If it's not clear from the image which wires to to which pins of the connector, just look at the color of the wires going into the connector from the wiring harness. The red wire (pin 6) is the +ve battery connection and connects with the new red wire. The green wire (pin 2) is the ground and connects with the new black wire. The white wire with the black stripe (pin 4) is the K-line (K2000) connection and connects with the new yellow wire.

That's the hardware side of things, but there's a little more. The software used to look at the data from the EMU takes its input from a serial port, not a USB port so you need to install a driver that looks like a serial port to the software, but converts the serial commands into a USB signal. This driver should come with the VAG-COM cable on a CD. To install it all you should need to do is plug the cable into a USB port on your computer, put the CD in the CD drive and let windows find the driver when it auto installs the USB to serial hardware.

The Software

The software used to communicate with the EMU is known as PCHUD and was written by Delphi (the maker of the MT05 EMU) back in the dark ages. In fact it's written for Windows 3.1, which means it was probably developed around 1993, over 20 years ago. Luckily it will still run on Windows XP, but it will not run on 64-bit Windows 7 even in compatibility mode.
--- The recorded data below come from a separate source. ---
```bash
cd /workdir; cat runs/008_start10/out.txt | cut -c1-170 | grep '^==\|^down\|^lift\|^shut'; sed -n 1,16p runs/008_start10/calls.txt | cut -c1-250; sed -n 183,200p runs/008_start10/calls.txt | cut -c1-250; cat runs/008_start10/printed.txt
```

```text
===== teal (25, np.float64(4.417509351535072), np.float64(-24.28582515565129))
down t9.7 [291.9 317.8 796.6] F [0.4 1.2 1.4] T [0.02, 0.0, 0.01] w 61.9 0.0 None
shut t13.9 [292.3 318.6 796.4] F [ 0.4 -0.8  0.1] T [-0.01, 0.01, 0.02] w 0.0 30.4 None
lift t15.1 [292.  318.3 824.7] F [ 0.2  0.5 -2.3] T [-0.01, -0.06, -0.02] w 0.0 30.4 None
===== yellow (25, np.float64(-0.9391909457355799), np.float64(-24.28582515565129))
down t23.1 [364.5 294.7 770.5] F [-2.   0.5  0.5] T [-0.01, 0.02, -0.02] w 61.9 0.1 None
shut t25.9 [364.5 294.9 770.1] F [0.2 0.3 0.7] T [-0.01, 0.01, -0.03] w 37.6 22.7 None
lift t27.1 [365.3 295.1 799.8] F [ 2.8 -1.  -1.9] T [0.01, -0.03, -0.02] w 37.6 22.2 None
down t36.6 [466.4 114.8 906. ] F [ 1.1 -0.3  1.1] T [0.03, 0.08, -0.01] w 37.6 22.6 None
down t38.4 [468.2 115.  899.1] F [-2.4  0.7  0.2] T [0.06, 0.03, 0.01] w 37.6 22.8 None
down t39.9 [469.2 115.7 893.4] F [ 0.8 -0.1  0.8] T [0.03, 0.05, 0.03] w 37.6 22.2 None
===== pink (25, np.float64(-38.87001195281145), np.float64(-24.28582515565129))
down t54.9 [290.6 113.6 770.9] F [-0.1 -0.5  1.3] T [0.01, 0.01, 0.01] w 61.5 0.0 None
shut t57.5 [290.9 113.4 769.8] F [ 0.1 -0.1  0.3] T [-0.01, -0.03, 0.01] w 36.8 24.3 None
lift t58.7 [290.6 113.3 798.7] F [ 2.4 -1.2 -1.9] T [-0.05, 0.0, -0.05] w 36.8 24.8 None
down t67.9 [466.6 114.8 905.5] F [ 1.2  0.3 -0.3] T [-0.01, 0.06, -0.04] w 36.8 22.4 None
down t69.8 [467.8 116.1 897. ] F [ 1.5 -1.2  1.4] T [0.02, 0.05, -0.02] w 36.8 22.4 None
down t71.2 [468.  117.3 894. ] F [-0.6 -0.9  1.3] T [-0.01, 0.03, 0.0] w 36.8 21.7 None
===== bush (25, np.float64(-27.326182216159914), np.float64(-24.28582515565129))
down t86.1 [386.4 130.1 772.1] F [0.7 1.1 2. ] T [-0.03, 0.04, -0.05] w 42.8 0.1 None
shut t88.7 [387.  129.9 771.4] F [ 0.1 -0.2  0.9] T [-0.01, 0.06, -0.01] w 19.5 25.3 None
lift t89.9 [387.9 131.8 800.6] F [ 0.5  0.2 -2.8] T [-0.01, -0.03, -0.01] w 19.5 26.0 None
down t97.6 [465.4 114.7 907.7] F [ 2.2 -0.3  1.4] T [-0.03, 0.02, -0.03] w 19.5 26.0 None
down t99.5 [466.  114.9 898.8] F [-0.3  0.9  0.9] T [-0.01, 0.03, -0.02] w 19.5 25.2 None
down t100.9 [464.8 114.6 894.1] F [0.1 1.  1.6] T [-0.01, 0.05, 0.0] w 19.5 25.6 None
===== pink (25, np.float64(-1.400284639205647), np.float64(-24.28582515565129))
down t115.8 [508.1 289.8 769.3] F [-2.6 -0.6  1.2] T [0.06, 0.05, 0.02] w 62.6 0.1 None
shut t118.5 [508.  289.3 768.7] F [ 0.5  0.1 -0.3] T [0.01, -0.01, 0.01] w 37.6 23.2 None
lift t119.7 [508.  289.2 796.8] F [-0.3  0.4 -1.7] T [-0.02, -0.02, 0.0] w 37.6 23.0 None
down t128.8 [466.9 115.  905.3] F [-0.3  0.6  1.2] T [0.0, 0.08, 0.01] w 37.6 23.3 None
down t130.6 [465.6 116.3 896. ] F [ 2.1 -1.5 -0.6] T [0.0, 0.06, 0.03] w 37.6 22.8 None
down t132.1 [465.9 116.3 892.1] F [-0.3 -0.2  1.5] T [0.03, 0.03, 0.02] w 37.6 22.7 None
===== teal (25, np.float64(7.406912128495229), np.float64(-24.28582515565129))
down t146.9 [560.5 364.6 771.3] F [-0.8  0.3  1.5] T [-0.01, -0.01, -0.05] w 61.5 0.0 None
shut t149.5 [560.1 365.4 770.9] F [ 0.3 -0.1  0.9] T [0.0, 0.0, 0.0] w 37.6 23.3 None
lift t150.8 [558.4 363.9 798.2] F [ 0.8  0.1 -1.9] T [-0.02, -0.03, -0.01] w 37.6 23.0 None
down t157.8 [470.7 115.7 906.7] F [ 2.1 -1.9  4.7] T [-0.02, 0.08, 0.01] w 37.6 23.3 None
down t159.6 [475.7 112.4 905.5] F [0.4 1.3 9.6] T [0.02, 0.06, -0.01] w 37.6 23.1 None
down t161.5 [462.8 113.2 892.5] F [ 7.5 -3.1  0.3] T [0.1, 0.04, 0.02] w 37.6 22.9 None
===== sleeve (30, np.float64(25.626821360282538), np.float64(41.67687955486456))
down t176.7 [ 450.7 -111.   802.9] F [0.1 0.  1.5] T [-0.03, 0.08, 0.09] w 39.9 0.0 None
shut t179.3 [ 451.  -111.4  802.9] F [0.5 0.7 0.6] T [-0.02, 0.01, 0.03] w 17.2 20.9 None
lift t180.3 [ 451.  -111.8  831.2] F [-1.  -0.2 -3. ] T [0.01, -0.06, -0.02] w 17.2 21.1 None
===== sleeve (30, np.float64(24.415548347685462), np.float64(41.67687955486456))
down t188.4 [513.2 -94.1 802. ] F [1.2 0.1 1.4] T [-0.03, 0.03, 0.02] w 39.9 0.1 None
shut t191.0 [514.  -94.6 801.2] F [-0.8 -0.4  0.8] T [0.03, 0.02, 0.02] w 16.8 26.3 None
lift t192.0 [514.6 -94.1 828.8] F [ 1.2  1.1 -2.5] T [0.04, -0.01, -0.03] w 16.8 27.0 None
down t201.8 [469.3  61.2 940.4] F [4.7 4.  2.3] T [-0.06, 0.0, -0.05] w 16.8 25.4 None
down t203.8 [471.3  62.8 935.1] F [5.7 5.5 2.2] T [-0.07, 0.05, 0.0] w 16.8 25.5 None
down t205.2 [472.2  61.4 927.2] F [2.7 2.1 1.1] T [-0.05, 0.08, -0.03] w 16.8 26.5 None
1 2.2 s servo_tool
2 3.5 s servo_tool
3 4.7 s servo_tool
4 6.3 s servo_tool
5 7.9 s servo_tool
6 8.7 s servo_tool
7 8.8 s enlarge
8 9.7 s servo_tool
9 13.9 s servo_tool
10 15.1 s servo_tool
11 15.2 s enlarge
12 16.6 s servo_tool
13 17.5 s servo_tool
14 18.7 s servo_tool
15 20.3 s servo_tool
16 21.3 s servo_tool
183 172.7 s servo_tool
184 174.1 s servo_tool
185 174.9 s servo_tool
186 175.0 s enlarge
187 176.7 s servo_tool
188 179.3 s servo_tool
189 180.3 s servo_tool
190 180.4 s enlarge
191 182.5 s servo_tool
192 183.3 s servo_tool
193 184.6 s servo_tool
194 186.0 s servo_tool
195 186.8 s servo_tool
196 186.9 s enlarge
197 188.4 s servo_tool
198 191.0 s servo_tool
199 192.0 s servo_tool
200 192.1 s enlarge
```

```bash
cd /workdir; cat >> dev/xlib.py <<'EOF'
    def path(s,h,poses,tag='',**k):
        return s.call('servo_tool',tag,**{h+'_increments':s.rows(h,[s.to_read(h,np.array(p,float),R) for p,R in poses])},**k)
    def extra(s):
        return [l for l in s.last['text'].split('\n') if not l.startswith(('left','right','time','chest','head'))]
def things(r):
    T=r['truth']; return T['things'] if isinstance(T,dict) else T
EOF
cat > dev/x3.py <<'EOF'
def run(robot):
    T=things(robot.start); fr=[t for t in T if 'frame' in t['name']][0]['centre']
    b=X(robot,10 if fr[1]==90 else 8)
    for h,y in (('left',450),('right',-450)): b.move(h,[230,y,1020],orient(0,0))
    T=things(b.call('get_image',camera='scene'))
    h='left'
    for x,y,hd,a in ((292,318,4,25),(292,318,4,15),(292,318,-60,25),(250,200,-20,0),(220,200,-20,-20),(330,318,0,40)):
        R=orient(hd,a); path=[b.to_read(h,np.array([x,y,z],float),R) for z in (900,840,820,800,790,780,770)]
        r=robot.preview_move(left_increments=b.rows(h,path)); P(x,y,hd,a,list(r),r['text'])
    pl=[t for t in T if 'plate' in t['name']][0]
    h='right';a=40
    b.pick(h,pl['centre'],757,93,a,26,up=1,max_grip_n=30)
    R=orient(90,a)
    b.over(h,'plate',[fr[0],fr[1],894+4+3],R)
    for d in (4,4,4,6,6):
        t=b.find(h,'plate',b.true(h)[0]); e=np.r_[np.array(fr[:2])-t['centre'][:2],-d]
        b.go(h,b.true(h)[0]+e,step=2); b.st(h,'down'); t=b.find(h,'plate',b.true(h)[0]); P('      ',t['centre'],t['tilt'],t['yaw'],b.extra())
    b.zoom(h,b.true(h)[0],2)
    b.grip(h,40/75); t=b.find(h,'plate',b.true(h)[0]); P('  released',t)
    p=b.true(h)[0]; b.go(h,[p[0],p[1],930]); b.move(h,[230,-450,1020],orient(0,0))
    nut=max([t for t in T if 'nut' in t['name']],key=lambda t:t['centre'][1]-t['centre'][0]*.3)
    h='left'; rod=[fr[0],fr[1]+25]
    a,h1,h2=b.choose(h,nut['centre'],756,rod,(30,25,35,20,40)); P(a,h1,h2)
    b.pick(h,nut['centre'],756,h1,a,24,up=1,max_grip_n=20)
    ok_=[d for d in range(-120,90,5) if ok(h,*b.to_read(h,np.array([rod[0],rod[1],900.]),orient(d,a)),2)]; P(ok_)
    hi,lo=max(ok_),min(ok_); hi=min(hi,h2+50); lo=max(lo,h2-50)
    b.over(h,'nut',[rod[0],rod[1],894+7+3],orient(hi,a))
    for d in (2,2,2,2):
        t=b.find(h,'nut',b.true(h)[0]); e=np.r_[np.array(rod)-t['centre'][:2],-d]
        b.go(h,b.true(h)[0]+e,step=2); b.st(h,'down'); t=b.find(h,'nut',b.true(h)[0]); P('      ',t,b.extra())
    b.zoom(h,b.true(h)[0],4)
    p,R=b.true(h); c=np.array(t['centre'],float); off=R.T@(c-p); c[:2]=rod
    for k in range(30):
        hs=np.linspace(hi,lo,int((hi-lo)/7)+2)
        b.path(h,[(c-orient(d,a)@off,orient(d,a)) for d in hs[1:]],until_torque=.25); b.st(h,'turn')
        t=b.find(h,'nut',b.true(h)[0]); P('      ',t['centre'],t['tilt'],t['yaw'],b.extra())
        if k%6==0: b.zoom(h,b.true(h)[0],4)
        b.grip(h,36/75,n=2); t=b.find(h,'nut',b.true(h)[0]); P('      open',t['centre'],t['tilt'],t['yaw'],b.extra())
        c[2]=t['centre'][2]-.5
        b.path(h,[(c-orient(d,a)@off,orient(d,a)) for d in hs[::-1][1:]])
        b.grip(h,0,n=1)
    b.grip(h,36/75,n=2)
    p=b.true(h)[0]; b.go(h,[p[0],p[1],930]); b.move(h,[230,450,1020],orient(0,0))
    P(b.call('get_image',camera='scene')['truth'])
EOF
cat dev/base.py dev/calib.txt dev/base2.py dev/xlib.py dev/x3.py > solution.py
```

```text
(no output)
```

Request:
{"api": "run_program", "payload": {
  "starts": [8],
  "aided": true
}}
Though I have not tested it myself, it's reported to run OK on 32-bit Windows 7 [UPDATE - I've tested it and I can now confirm that it runs on 32-bit Windows 7]. Where to find PCHUD is your next problem. There are sites in China and Russia which have copies. The best pointer I can give you is a link to a thread on the ChinaRiders forum - That post also shows the cable which is available in China.

The software requires the use of a serial port in the COM1 to COM4 range. When you install the USB to serial driver it will find the first COM port it thinks is available. However Windows doesn't keep track of COM ports very well. It opens them but often doesn't mark them as closed, so you may find it's installed your USB to serial connection on COM ports above COM4, say COM9. In that case you'll need to reassign the port. You can find out how to do this here -

The instructions for running PCHUD can be found in the Dephi Small Engine Management System Service Manual as well as in the links in the Chinariders forum. There's also a powerpoint presentation you can download.

Once you have it configured correctly, as outlined in the above two links, the PC will give a real time display of many engine parameters such as the engine speed, the TPS (throttle position sensor) signal, the MAP (Manifold Air Pressure), the MAT (manifold air temperature, the fuel injector opening time, the engine temperature, any current or historic error codes and so on. As well as the real time display, the data can be saved in a log file which can be analyzed and graphed using the LOG.EXE program you will find in the downloads from the above software links. Alternatively it can be stored in a buffer and replayed, or stored in a file and replayed.

Here's an example of a log file displayed via LOG.EXE. The top trace is the MAP (Manifold Air Pressure), the center trace shows the pulse width of the signal to the fuel injector (how long the injector is opened for) and the lower trace shows the MAT (Manifold Air Temperature).